Margaret Thomson 41:26
Yes, provided food, yes, for 21 shillings a week, I had dinner and bed and breakfast, and quite a nice room. I was getting I suppose about two pounds 10 a week I think, so there was quite a lot out of my money.
But I existed. And I of course I was enjoying being in London and learning about London, learning about music and pictures and things like that, which one was starved of in New Zealand really.
Gloria Sachs 42:03
Did you know you were starved of it until you came here?
Margaret Thomson 42:06
No (laughter) of course not. Anyhow, so then I had a very thin time until I got a job with... oh I did a script I remember, I did a script for Grierson. And again, it was a semi natural history job. And now I must tell you of my first meeting with Grierson.
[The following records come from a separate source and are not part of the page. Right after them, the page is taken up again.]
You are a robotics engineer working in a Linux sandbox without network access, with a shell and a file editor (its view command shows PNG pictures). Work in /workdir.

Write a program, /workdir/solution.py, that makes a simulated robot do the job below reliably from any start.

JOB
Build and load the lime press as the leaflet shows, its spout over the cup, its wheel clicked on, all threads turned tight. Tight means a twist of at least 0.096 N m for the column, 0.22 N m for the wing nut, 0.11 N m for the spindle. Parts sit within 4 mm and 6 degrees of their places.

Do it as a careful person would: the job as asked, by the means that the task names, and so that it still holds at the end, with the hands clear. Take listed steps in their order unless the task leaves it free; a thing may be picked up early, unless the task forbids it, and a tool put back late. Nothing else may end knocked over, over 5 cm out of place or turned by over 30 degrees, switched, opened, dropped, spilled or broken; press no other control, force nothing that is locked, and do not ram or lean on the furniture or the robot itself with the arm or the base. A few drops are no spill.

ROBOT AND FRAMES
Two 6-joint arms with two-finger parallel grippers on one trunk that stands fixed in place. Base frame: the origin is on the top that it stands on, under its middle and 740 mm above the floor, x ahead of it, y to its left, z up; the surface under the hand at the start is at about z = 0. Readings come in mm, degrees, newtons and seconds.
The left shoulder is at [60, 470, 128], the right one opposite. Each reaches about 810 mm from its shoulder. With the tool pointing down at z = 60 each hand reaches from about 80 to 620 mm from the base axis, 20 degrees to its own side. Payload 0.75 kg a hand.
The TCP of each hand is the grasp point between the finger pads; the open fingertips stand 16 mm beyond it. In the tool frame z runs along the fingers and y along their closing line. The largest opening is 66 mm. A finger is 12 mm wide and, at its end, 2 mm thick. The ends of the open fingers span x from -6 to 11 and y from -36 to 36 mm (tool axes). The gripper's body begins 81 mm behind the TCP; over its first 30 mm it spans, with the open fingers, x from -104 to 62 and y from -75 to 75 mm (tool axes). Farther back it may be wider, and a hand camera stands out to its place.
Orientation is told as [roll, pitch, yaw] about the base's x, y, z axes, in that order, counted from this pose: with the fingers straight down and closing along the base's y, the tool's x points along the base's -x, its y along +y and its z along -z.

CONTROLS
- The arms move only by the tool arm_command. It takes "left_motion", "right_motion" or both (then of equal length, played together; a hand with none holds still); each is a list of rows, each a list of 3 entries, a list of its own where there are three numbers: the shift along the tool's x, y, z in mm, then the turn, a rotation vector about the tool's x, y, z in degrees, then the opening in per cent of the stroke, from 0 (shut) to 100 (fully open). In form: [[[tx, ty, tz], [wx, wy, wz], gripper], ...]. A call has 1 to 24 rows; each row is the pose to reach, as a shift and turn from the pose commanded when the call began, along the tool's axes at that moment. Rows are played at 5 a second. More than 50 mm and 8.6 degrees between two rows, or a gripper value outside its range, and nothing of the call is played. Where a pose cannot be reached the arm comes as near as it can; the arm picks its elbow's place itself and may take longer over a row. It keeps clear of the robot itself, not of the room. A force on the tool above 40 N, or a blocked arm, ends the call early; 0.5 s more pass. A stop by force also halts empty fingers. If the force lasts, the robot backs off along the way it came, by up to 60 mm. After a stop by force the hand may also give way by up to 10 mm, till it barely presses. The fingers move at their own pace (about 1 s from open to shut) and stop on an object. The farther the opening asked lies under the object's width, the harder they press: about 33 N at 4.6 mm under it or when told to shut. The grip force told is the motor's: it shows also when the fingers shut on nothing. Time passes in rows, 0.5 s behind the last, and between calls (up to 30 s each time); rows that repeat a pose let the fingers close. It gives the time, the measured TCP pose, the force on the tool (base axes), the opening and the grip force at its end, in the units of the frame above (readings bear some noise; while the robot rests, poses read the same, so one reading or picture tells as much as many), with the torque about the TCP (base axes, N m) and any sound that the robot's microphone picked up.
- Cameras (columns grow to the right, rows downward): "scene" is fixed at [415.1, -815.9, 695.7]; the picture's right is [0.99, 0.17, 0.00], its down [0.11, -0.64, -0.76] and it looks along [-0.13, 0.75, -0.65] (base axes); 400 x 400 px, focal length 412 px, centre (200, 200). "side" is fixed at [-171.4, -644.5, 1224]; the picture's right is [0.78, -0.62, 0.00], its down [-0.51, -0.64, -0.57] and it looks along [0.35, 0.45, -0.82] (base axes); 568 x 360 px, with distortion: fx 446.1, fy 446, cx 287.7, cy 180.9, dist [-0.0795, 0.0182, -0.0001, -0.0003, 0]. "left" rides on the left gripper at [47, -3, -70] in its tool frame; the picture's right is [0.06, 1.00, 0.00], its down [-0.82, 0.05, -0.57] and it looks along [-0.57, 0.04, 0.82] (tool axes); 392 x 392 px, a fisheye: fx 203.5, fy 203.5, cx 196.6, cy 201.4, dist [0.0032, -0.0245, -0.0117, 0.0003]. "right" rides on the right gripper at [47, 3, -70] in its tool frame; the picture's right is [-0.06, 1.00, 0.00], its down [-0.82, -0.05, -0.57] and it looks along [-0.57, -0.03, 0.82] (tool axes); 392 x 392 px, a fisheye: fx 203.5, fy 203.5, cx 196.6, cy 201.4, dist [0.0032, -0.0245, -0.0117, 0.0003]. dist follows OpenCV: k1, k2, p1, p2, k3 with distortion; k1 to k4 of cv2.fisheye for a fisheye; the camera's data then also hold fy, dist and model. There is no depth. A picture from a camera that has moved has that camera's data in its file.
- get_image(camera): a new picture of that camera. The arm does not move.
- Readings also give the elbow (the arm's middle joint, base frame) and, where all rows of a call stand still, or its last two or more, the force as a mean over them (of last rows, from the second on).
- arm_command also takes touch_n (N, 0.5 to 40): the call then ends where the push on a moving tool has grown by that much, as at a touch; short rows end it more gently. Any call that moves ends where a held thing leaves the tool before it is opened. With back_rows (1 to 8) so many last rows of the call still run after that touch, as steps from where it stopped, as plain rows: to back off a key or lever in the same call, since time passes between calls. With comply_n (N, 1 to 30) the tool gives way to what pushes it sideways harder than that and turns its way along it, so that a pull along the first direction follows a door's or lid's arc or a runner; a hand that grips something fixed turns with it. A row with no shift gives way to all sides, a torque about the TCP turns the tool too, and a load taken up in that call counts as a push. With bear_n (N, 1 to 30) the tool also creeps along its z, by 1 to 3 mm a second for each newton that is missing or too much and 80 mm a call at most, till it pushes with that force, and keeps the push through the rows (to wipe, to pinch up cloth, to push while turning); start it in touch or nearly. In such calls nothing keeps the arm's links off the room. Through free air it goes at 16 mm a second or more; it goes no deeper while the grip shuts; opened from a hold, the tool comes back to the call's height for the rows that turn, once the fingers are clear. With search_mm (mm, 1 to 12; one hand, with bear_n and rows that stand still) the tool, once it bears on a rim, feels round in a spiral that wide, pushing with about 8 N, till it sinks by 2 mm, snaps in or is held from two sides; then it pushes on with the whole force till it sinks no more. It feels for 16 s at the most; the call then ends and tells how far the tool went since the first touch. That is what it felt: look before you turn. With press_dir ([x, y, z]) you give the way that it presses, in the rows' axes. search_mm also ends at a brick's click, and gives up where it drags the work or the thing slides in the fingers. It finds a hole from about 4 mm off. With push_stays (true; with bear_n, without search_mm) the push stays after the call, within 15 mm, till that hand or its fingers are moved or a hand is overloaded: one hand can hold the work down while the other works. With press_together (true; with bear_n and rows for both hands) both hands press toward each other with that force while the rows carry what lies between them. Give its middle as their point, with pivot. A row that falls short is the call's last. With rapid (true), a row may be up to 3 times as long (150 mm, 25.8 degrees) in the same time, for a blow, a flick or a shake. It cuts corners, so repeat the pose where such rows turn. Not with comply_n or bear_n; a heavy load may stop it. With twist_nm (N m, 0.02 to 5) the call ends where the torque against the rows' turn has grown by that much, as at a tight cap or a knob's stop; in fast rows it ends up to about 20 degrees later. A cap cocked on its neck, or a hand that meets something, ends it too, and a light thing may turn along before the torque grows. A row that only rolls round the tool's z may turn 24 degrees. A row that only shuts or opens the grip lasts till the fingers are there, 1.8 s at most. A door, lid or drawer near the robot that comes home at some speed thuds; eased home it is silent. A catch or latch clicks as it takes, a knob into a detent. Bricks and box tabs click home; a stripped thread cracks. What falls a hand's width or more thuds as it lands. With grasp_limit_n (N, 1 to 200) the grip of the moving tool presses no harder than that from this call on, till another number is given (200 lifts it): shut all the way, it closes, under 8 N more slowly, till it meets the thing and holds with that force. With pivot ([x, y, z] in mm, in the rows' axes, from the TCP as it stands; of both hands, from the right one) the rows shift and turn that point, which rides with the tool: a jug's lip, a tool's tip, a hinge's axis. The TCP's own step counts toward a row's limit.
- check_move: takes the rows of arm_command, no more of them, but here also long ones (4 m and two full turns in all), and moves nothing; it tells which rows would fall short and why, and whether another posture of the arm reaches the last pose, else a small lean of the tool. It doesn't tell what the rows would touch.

Everyone had him in awe. I knew about documentary films, not through really... the ethos of GBI wasn't in that direction, but the people were, the people like Jack Holmes and Stanley Hawes and so on were all potential documentary people. And, and strangely enough, where I lived in Ladbroke Grove, my newsagent had a new magazine on film, British films. And so I bought it, I bought Volume two, Number two. And this was World Film News.
Gloria Sachs 43:16
Have you still got that? It's a collector's item if you have.
Margaret Thomson 43:19
I had them until a few months ago. I worked with Marion Grierson later on, and one day she said would you like to come to Film Centre where we're packing up World Film News forever. And if you've got, she knew I had collected them, if you've got any spare, any spare numbers you want, you can pick them up. So I had a complete copy bar one, and, long although they weren't very good nick I mean, I'd travelled from A to B and they were in boxes and things. I'd long wondered how I could capitalise on them and make some money. But it didn't seem they were really worth a lot although it sounds as though they ought to be. And then just fairly recently, I met a New Zealand film man, a man really an academic man, he's a professor of English literature at Auckland University, Brian Horrocks. And when I told him about them, he said 'you wouldn't consider giving them to the New Zealand Film Archive would you?' And I said "Yes, the very thing, of course I would" so I collected all my papers, all my magazines, all the ACTT journals I had, and all the Sight and Sounds I had, dating back to the 30s you know. They were, I never, I didn't have complete of anything. And also Documentary News Letters. And we packed them all up and he took them off and
Gloria Sachs 44:23
Well they went to a good home, anyway.
Margaret Thomson 44:50
Yes. And when I recently did an oral history with Marion Grierson, I told her this - she was the editor of them - and she was tickled to death. She really was so thrilled that they'd found a good home. So that was nice. It's a good thing done. Right. So,
Gloria Sachs 45:05
Your first meeting with Grierson
Margaret Thomson 45:07
My first meeting with Grierson, yes. He, he was sitting at a desk facing the window in in Film Centre in Soho.